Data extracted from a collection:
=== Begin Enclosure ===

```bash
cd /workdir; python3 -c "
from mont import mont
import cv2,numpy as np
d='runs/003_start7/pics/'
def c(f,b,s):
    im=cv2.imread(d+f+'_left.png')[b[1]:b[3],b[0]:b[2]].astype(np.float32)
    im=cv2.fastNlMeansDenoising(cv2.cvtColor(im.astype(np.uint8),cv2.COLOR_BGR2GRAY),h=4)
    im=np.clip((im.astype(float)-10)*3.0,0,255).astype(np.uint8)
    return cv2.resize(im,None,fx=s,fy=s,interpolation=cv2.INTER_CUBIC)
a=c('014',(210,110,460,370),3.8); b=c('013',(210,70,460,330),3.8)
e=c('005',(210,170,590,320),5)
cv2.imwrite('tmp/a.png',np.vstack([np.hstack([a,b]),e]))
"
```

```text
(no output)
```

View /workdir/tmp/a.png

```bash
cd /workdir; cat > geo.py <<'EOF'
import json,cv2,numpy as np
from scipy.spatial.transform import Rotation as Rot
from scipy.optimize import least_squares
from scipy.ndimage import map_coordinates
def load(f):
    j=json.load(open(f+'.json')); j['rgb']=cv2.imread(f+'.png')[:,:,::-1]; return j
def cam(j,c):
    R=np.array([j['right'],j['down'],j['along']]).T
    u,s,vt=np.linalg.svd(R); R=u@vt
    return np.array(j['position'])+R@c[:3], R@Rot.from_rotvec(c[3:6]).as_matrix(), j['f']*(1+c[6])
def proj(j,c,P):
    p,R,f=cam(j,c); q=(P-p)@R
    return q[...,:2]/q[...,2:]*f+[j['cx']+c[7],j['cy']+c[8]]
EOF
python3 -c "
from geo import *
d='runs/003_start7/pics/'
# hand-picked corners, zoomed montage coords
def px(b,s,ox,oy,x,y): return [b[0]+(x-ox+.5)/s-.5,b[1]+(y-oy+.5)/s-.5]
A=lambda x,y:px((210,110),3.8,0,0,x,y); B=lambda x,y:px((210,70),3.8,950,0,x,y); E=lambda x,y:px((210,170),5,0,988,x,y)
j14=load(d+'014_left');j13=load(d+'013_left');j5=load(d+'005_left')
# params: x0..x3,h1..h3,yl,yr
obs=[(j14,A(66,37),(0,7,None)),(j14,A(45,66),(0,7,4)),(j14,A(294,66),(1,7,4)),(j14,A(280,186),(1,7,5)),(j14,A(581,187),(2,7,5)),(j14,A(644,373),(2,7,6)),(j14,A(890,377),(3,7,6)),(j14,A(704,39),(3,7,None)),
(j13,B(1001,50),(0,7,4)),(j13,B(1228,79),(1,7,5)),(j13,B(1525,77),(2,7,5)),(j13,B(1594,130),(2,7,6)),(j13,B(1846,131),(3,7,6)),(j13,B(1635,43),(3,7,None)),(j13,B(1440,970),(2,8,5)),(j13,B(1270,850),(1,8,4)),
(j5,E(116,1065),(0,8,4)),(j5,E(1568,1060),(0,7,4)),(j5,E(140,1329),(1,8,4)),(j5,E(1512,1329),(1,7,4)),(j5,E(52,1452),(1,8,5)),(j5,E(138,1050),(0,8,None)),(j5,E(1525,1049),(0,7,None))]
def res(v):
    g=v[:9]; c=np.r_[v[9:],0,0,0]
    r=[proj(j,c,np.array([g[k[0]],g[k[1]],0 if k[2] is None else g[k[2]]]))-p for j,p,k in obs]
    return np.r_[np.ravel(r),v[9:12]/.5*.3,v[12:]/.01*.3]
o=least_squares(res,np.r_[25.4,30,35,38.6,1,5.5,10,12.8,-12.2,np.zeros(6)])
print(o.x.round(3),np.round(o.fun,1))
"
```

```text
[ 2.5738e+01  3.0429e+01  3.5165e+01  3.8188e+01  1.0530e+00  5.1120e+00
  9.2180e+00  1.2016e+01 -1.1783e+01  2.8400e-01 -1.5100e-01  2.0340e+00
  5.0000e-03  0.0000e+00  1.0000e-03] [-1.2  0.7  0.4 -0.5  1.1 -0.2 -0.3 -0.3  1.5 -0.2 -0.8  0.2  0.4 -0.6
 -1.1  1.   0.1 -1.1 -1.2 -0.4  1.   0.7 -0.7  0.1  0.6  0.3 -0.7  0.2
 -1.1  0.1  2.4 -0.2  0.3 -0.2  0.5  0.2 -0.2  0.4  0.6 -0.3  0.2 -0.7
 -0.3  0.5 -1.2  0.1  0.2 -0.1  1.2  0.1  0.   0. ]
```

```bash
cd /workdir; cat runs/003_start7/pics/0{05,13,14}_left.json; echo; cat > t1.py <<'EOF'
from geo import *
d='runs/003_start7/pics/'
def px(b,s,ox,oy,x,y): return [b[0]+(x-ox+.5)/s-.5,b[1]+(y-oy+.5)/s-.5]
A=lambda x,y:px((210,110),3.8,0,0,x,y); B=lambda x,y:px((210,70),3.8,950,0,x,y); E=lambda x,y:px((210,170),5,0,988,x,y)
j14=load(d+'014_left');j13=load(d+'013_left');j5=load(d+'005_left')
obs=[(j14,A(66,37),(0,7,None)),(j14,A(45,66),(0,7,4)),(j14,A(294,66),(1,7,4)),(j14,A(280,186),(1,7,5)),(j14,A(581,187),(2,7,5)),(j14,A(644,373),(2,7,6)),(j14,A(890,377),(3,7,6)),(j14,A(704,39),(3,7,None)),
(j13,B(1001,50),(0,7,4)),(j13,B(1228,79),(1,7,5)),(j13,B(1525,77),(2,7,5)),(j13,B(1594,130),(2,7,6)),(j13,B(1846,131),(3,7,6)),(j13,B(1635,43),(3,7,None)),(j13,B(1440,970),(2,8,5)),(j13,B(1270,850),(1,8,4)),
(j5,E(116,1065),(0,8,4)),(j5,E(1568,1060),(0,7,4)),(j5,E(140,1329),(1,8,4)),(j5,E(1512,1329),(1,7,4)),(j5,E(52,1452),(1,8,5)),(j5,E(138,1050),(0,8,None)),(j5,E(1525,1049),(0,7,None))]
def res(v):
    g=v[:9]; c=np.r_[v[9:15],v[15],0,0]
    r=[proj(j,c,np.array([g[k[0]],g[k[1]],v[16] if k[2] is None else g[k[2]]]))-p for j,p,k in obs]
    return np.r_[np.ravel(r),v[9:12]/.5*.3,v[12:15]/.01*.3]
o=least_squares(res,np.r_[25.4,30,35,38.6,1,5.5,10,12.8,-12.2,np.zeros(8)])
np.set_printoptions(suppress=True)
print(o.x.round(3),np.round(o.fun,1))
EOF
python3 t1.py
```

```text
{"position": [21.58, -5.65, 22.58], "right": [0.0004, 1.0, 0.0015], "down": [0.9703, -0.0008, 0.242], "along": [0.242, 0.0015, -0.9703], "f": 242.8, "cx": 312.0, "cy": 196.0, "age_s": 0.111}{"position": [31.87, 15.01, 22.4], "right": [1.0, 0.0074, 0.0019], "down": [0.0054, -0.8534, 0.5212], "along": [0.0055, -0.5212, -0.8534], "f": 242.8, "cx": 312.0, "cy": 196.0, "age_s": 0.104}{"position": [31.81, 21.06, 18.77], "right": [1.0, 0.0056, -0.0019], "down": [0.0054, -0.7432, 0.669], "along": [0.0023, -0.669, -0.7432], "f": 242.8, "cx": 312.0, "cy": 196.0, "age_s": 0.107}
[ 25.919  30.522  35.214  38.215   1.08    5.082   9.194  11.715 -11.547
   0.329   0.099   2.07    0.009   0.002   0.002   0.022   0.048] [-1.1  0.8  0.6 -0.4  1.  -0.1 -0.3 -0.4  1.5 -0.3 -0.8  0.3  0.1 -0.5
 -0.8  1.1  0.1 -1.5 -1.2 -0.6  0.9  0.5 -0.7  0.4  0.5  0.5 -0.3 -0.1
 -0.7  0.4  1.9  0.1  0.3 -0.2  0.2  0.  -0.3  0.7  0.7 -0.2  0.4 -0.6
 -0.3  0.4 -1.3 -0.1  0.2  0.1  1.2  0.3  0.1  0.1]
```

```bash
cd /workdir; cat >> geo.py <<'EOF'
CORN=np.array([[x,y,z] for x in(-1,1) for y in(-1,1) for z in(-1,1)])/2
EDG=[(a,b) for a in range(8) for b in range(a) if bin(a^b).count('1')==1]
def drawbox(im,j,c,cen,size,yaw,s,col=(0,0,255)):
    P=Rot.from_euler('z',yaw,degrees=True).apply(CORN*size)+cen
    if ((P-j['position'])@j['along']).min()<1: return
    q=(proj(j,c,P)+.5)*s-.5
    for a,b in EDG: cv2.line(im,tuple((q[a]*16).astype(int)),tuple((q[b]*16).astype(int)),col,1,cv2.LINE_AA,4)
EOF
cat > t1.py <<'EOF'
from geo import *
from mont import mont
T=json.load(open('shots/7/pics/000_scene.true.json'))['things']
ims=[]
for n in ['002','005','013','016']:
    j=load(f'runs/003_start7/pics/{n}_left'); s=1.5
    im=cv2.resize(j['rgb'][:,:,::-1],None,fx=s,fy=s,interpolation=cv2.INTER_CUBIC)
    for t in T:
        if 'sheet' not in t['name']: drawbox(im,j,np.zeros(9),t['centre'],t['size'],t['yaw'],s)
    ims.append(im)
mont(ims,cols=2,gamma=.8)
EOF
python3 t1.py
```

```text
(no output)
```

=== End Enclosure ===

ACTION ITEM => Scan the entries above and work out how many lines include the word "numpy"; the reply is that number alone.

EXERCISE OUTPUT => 2